As the incoming administration prepares for a return to leadership, the 118th Congress must stand firm against last-ditch efforts to embed damaging government mandates into our health care system. Misguided policies—whether tucked into end-of-year spending packages or disguised as reform—risk devastating consequences for Medicare Part D, America’s seniors, and taxpayers alike.
One such policy, pushed by the pharmaceutical industry, is known as “delinking.” This proposal would decouple pay from performance for pharmacy benefit managers (PBMs), the entities negotiating savings with drug manufacturers. By removing these performance-based incentives, delinking would stifle
competition, inflate drug prices, and drive up premiums for seniors enrolled in Medicare Part D.
Consider this: the Medicare Part D program is already grappling with significant changes introduced by the Biden Administration’s Inflation Reduction Act (IRA). Before Congress even contemplates layering on new government mandates, we must first assess the IRA’s full impact.
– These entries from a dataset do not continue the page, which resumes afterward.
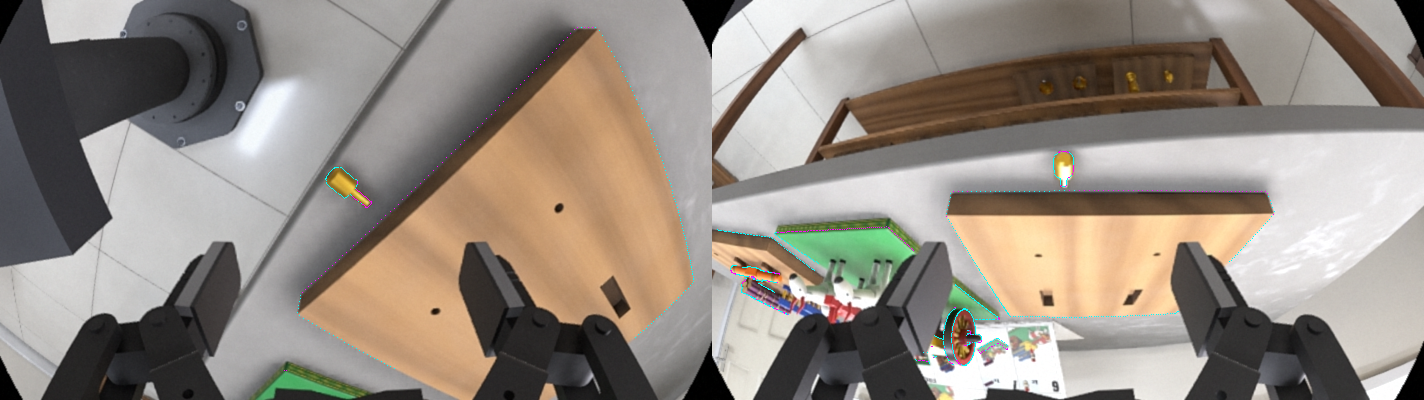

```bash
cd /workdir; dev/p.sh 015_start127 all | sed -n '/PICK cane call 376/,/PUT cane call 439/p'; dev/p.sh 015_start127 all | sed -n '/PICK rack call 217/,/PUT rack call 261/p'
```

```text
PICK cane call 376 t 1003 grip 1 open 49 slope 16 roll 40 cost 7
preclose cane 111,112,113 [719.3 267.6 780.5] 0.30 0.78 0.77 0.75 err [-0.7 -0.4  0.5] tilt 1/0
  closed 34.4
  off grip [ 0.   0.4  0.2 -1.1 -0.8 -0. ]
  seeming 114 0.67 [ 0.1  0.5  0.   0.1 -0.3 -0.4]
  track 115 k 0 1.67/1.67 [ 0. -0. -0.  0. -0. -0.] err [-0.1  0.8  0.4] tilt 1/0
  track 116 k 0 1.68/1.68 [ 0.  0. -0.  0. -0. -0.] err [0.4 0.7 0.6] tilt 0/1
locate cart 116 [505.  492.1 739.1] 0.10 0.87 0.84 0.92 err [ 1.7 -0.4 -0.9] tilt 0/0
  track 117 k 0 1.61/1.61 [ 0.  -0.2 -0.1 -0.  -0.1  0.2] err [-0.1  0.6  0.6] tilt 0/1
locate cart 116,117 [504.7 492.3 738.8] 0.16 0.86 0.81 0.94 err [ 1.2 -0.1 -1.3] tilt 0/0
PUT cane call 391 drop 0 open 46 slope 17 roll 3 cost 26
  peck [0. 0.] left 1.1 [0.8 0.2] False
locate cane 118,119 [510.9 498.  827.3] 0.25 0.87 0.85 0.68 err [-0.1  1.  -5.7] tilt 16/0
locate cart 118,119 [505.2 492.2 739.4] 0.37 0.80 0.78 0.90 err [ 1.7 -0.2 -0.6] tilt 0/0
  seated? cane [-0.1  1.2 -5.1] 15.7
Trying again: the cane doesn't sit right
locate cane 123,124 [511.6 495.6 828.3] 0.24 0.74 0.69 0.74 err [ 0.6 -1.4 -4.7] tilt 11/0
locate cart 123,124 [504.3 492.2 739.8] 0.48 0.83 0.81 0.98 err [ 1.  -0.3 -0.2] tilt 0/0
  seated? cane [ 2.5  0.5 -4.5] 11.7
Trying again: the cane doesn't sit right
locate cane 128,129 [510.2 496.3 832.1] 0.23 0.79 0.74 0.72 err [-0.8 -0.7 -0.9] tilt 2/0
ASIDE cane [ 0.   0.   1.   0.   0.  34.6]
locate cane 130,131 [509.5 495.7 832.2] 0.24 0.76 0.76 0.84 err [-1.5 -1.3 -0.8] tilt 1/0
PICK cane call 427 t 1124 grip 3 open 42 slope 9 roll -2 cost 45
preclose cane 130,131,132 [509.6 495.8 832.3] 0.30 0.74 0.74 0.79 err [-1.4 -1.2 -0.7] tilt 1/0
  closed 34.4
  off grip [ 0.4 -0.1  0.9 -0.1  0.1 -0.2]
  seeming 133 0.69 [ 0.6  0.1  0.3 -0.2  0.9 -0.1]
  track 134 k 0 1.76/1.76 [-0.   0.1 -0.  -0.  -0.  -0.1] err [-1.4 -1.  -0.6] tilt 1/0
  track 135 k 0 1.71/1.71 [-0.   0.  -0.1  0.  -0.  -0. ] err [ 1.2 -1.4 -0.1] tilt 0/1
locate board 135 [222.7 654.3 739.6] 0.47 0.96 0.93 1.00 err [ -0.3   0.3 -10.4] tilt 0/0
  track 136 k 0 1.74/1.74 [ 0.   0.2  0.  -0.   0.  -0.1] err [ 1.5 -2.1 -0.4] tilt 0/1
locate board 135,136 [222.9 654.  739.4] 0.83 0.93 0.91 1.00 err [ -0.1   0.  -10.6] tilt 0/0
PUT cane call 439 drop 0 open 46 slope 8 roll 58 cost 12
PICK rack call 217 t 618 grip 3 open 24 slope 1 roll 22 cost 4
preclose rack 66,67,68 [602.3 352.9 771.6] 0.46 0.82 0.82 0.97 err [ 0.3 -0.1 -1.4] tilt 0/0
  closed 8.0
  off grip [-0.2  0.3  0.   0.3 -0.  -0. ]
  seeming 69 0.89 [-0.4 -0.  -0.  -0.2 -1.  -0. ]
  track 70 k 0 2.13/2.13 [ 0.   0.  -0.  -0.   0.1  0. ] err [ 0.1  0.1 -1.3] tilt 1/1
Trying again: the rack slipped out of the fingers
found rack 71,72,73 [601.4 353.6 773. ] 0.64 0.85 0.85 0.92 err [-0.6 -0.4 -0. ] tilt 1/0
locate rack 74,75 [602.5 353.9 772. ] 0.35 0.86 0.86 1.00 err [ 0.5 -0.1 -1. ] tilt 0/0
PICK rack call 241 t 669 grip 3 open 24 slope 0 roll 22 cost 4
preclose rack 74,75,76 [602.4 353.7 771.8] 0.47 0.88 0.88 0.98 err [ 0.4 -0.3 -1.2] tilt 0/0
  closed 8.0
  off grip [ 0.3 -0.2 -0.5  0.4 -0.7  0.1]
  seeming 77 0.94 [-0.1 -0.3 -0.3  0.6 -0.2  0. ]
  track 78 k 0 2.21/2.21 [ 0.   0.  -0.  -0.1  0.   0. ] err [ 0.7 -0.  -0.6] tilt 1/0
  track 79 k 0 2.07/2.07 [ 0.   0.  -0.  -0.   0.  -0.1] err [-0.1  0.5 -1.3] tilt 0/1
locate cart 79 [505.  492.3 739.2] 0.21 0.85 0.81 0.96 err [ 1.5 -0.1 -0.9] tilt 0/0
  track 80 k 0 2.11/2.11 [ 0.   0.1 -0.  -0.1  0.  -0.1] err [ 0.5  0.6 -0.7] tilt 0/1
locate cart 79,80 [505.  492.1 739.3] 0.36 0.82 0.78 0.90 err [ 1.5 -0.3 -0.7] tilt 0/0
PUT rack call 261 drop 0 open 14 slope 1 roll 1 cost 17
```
The stakes are too high to risk further destabilization of a program that millions of seniors depend on.
“Delinking” provisions would disincentivize PBMs from securing greater rebate savings from drug companies – a model proven to increase health care costs. Under this framework, negotiated rebates would shrink, leading to higher premiums for seniors, estimated at an additional $13 billion annually in the
Medicare Part D program. The ripple effects would extend far beyond premiums, with patients cutting back on coverage and services, resulting in worsened health outcomes and increased spending by taxpayers.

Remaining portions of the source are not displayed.